The ABCs of Selling (from Harvey Mackay)

I’m on Harvay Mackay’s email list, which means each week I get one of Harvey’s articles sent to me. Last week’s article was pretty good and I thought I would share it with you.

The ABCs of Selling

Not long ago, I was listening as one of my grandchildren practiced his ABCs. He had a little picture book that helped him remember what the letters stood for, and he studied it intently, determined to be the first in his class to know all the letters and words. With his determination, I knew he would master the alphabet in no time at all.

As he worked, I started thinking about what those letters mean to me, after a lifetime in sales and years of helping young hopefuls get started in their careers. I didn’t draw pictures, but these are the words my alphabet book would include:

Availability for your customers is essential, so they can reach you with questions, concerns or reorders.

Believe in yourself and your company, or find something else to sell.

Customers aren’t always right, but if you want to keep them as your customers, find a way to make them right.

Deliver more than you promise.

Education is for life—never stop learning.

Follow up and follow through. Never leave a customer hanging.

Goals give you a reason to go to work every day. When you reach your goals, set higher ones!

Humanize your selling strategy by learning everything you can about your customers.

I is the least important letter in selling.

Join trade organizations and community groups that will help you both professionally and personally, such as Toastmasters, chamber of commerce or Junior Achievement.

Know your competitors and their products as well as you know your own.

Listen to your customers or they’ll start talking to someone else.

Maybe is the worst answer a customer can give. No is better than maybe. Find out what you can do to turn it into a yes.

Networking is among the most important skills a salesperson can develop. Someone you know knows someone you need to know.

Opportunities are everywhere. Keep your antennae up.

Price is not the only reason customers buy your product, but it is a good reason.

Quality can never be sacrificed if you want to keep your customers satisfied.

Relationships are precious: They take time to develop and are worth every minute you invest in them.

Service is spelled “serve us” in companies that want to stay in business for a long time.

Trust is central to doing business with anyone.

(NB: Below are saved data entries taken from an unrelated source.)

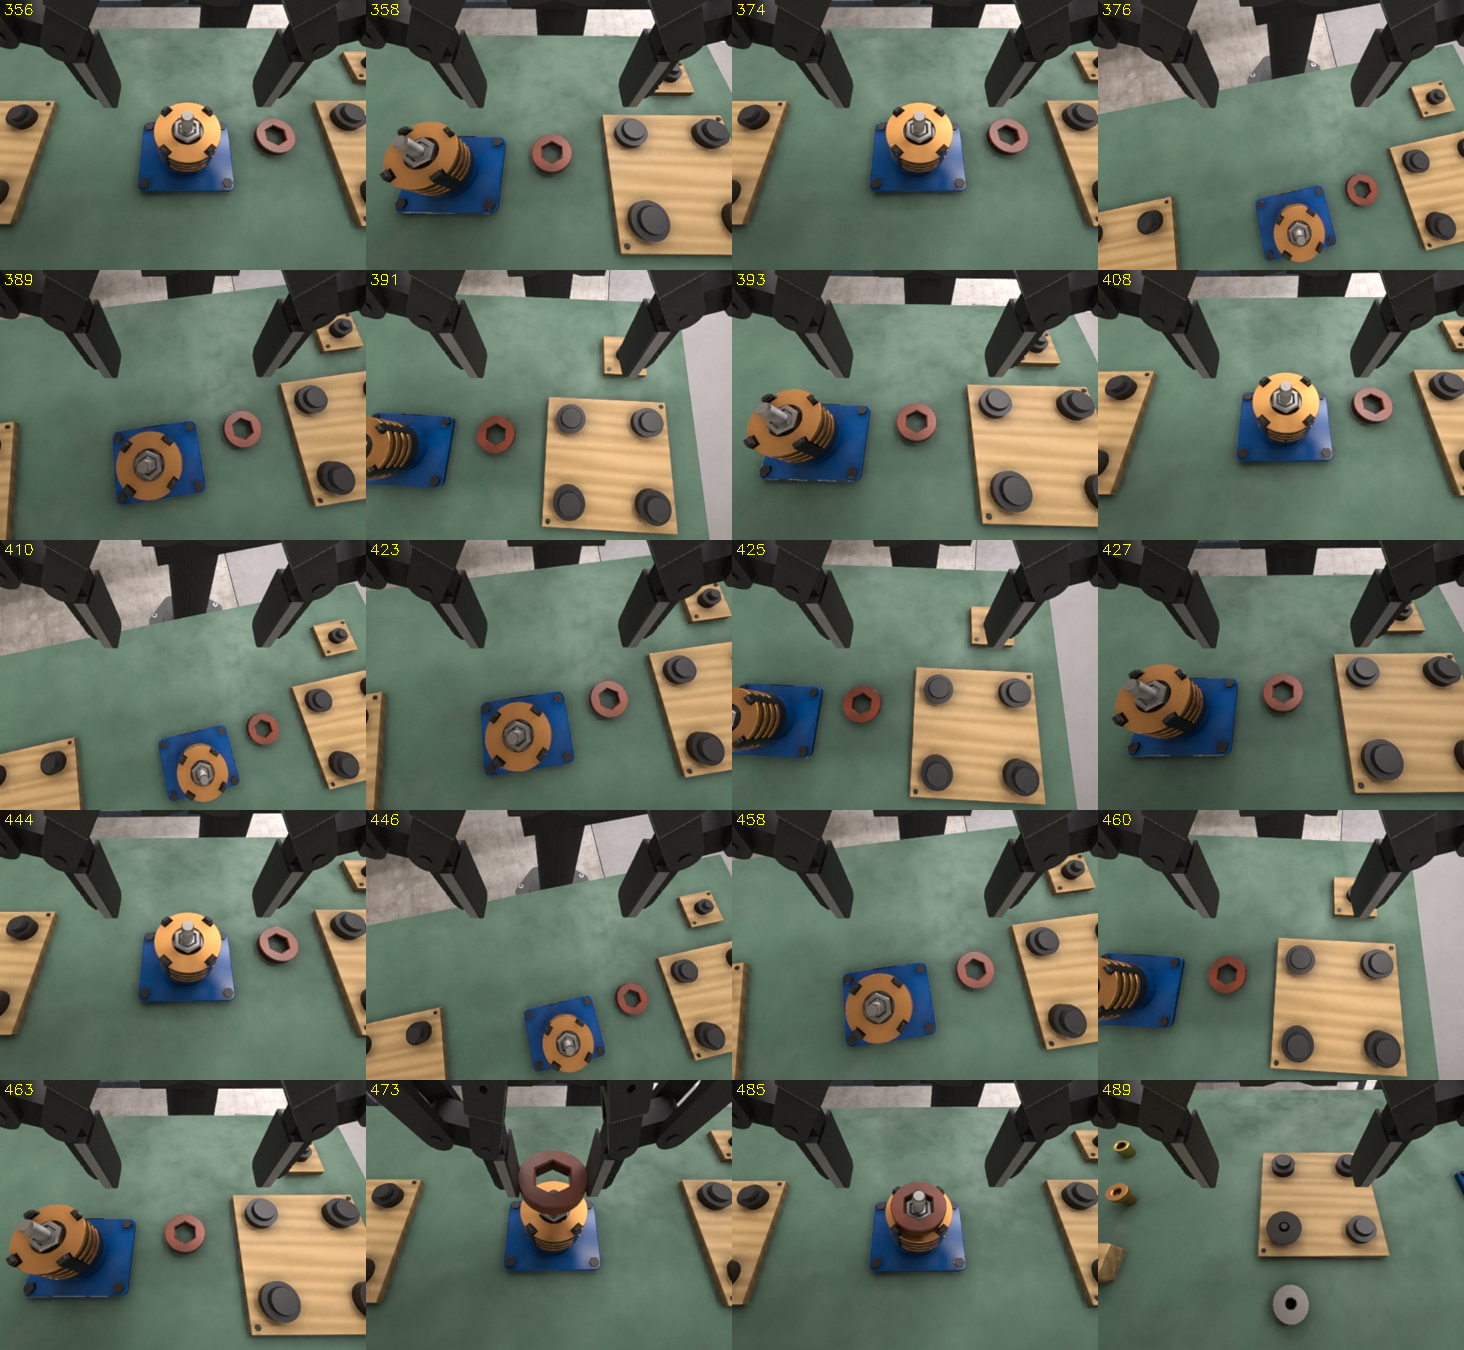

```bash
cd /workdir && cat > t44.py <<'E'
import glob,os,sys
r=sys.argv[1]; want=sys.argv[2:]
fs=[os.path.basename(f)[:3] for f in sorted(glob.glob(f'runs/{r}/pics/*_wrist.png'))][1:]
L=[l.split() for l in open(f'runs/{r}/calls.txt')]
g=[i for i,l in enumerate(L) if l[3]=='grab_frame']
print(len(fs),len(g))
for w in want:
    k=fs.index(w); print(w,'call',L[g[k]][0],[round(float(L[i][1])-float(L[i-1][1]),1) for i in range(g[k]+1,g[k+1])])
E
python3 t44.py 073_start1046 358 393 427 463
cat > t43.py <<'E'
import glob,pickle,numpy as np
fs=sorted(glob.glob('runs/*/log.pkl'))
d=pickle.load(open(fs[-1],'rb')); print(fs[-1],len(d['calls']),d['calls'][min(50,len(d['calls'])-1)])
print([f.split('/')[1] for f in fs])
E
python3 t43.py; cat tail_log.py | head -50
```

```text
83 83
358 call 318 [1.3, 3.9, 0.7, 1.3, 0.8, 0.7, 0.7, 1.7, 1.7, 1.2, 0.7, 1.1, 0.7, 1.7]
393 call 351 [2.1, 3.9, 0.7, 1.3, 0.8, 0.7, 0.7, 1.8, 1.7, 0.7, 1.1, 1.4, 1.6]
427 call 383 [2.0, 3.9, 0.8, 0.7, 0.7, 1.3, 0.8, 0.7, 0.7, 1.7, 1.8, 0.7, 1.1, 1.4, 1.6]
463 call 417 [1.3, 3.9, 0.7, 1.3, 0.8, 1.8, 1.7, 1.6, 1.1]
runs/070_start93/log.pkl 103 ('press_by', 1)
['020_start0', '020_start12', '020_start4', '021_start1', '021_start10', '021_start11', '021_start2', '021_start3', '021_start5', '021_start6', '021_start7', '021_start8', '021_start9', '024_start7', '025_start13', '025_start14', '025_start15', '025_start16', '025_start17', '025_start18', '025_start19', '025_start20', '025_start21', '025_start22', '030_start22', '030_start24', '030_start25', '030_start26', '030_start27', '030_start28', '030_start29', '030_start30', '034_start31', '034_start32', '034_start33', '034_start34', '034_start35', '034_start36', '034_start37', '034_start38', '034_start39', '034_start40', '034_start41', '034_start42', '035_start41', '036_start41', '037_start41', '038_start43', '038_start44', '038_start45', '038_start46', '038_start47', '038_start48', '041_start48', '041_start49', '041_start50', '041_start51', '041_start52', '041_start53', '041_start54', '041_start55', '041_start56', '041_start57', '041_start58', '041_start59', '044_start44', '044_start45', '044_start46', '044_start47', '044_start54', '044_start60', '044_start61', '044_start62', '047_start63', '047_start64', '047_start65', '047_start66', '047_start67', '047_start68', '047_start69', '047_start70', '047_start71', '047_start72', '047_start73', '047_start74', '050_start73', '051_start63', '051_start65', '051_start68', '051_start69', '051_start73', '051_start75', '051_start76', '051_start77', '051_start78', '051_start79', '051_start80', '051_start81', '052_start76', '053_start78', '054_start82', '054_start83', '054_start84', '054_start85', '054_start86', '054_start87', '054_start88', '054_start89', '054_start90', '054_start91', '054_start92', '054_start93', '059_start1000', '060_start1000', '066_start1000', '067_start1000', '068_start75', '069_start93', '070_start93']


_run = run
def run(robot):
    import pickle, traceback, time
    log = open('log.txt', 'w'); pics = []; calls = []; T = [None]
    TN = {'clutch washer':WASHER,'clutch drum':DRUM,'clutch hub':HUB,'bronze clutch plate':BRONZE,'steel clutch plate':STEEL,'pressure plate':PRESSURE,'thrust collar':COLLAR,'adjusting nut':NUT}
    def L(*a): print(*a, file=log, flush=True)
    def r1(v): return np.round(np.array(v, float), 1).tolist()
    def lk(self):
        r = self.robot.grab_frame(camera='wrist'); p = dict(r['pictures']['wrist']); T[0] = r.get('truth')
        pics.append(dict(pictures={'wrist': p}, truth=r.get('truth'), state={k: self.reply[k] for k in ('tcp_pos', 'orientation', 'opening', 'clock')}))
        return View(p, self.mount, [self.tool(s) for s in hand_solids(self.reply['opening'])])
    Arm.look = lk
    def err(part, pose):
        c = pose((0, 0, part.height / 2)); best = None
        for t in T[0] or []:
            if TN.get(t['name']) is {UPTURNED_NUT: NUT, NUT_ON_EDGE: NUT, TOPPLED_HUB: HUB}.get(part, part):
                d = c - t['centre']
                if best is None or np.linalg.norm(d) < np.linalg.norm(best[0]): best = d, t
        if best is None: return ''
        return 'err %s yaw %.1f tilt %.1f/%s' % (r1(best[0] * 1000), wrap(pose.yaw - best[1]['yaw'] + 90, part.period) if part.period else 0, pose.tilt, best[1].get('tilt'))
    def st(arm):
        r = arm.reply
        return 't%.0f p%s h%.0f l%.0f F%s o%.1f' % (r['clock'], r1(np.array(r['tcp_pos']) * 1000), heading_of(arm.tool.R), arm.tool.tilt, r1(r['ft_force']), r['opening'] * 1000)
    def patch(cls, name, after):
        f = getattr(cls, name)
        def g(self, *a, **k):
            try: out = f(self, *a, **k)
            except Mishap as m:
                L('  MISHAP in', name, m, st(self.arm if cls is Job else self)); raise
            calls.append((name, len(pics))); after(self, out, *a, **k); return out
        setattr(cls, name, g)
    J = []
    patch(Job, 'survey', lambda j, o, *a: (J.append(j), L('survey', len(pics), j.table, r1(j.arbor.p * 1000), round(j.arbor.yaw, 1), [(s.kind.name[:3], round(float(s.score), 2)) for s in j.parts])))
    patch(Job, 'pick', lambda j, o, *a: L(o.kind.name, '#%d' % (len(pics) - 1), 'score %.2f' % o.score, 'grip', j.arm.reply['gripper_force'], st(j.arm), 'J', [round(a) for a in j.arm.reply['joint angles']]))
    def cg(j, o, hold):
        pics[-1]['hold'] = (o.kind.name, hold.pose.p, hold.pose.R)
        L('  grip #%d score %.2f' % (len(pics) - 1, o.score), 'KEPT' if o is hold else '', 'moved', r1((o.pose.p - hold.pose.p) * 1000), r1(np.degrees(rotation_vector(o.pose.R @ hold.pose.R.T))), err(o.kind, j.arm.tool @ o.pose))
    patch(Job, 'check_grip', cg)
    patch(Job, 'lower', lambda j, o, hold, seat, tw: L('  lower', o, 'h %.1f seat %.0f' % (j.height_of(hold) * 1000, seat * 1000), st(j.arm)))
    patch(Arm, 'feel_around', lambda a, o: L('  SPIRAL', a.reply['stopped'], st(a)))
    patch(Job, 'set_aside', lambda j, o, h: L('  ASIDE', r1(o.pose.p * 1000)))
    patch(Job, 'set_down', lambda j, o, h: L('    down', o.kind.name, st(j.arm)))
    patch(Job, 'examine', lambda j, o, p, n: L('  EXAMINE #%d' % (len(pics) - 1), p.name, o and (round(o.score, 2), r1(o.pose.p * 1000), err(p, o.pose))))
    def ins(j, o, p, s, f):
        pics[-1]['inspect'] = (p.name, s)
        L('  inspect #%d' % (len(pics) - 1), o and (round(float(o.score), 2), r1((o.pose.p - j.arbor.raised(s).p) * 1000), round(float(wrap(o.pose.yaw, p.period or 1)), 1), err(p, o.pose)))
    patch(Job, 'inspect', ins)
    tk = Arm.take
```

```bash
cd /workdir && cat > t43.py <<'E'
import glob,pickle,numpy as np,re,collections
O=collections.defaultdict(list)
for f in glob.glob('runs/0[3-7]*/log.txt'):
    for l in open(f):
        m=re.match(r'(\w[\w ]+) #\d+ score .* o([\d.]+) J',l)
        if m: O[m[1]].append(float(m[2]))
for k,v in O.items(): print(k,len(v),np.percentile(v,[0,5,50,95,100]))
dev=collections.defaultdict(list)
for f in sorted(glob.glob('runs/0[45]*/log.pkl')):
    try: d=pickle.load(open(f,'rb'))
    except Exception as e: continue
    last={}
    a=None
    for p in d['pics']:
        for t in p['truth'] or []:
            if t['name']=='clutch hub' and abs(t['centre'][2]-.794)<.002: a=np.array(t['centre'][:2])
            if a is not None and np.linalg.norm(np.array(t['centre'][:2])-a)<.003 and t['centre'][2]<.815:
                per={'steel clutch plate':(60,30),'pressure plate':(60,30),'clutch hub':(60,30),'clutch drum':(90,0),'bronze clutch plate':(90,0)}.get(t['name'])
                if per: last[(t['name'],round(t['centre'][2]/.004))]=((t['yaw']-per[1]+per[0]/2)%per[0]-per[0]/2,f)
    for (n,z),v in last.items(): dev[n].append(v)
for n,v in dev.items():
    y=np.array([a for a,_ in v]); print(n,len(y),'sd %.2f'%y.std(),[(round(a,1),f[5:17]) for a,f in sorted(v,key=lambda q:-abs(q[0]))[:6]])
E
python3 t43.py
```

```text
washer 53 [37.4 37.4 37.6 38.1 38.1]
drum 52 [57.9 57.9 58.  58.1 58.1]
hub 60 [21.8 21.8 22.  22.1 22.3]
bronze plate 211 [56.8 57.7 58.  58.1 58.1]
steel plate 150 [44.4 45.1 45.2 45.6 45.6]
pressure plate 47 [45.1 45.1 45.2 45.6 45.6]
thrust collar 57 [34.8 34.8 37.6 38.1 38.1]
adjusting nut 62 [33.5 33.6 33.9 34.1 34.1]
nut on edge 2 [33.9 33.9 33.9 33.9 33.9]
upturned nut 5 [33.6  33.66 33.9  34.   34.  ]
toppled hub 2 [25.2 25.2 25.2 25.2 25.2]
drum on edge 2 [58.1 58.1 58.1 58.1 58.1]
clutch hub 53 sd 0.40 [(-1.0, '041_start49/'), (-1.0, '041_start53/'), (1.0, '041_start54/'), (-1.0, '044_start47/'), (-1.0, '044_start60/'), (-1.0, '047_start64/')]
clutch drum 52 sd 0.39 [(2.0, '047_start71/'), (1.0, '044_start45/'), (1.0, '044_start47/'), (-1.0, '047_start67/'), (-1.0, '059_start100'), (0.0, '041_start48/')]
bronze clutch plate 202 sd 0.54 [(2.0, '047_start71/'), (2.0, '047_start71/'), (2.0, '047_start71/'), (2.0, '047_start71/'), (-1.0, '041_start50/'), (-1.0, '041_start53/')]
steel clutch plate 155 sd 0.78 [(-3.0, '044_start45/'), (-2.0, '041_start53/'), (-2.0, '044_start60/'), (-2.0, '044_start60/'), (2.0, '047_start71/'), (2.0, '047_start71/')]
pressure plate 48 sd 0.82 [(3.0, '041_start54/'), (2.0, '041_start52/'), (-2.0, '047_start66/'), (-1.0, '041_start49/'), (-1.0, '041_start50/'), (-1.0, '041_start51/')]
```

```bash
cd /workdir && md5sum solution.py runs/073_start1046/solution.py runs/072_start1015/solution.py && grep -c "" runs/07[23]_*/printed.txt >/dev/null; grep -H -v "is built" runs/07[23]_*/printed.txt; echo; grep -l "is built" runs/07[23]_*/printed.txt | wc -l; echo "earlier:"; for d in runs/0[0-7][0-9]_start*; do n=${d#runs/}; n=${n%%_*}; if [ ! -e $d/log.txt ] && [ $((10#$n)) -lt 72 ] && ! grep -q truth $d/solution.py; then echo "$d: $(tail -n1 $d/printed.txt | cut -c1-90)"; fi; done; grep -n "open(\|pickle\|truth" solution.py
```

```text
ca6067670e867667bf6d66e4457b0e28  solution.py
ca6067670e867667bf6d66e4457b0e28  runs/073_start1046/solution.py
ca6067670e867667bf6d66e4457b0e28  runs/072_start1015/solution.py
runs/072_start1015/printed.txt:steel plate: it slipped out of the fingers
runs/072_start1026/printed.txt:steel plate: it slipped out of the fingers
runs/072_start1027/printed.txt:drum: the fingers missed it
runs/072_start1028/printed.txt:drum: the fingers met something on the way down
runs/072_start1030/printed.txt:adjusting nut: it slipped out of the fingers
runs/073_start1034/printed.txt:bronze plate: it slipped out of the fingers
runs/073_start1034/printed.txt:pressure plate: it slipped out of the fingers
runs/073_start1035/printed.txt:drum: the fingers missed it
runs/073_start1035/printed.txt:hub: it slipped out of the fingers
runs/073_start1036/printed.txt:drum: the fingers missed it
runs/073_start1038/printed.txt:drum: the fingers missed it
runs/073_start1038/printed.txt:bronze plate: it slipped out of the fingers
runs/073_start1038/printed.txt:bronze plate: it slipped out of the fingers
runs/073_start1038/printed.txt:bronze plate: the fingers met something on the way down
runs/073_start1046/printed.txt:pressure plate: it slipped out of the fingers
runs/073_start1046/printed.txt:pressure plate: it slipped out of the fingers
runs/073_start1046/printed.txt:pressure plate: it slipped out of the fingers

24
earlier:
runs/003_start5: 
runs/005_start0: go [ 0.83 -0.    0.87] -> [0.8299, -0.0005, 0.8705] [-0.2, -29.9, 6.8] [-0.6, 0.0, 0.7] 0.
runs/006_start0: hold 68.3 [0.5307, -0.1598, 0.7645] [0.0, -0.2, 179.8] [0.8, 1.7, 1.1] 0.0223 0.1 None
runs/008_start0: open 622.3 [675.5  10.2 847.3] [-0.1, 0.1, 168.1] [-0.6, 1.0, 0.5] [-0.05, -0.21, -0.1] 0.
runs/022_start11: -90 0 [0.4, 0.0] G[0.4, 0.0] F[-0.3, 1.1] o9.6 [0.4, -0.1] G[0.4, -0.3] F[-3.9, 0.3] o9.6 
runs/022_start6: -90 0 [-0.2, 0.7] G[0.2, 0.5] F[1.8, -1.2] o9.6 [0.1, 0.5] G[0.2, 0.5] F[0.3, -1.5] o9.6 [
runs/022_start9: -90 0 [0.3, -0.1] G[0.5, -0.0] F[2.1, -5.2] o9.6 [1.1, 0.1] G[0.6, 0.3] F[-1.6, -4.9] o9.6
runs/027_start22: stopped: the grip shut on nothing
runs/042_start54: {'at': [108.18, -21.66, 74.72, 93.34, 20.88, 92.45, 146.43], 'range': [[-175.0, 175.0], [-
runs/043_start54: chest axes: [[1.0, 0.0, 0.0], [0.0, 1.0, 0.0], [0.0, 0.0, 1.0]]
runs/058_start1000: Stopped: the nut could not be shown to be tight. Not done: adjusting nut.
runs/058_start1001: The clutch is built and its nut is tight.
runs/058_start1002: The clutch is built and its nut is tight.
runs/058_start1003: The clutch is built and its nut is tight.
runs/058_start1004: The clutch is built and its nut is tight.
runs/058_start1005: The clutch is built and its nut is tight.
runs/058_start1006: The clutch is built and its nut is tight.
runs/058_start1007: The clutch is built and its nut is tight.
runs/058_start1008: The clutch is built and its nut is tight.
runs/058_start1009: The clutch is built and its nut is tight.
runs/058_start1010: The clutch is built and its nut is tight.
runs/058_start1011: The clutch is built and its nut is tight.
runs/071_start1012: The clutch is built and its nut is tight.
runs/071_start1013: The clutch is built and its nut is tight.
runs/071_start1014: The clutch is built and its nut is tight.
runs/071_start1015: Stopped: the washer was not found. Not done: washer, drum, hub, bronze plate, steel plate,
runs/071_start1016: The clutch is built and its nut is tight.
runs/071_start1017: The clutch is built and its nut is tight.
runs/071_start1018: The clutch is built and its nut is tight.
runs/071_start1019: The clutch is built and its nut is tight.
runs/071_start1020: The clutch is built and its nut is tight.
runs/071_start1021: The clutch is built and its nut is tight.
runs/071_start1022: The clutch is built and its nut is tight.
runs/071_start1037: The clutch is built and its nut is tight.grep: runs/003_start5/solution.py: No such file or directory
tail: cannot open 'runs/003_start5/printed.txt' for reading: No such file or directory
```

Without it, you have another word that begins with T: Trouble.

Unlimited potential is possible whether you sell computers or candy. You are the only one who can limit your potential.

Volunteer: It’s always good to give back. You’ll probably find that you get more than you give, and there is no shortage of organizations that need your help.

Winning doesn’t necessarily mean beating everyone else. A win-win situation is the best of both worlds.

X-ray and catscan your customers so that you know everything about them—so you can serve them better.

You is a word your customers need to hear often, as in “What can I do for you?”

Zeal is a critical element in your presentations, service and life in general. Let your enthusiasm shine through!

Some things never change—including the importance of knowing how to treat your customers and what really matters in your relationships. And as you can see, most of these items cover far more than just sales.

Someday, I think my grandchildren will still be able to use my little alphabet book. Nothing would make me prouder.

Mackay’s Moral: Now you know my ABCs—sales skills from A to Z.

Reprinted with permission from nationally syndicated columnist Harvey Mackay, author of the New York Times #1 bestseller Swim With the Sharks Without Being Eaten Alive (Affiliate Link).

AMEN! I was going to highlight my favorites but they’re all really good points.

Imagine a world where EVERYONE put those points into practice! This list should be printed out by every store manager in the U.S. and distributed to every employee (excuse me, I mean “associate”). They should be memorized and put into practice by everyone (even customers).

Okay I’m done preaching.

One thought on “The ABCs of Selling (from Harvey Mackay)”

  1. My favorites are B, U, and Y (and I just noticed that spells buy :). I’ve tried selling things before, and it is really hard to be excited about a product (like dish network, which is one of the things that I’ve sold) that I don’t see as essential. I now am a life insurance agent, and selling is a little different because I believe the product is a necessity.

    Also, I’ve always thought that I am the only one that can really put limits on myself. I decide whether I succeed or fail. Too many people don’t realize that the last word when it comes to their own success.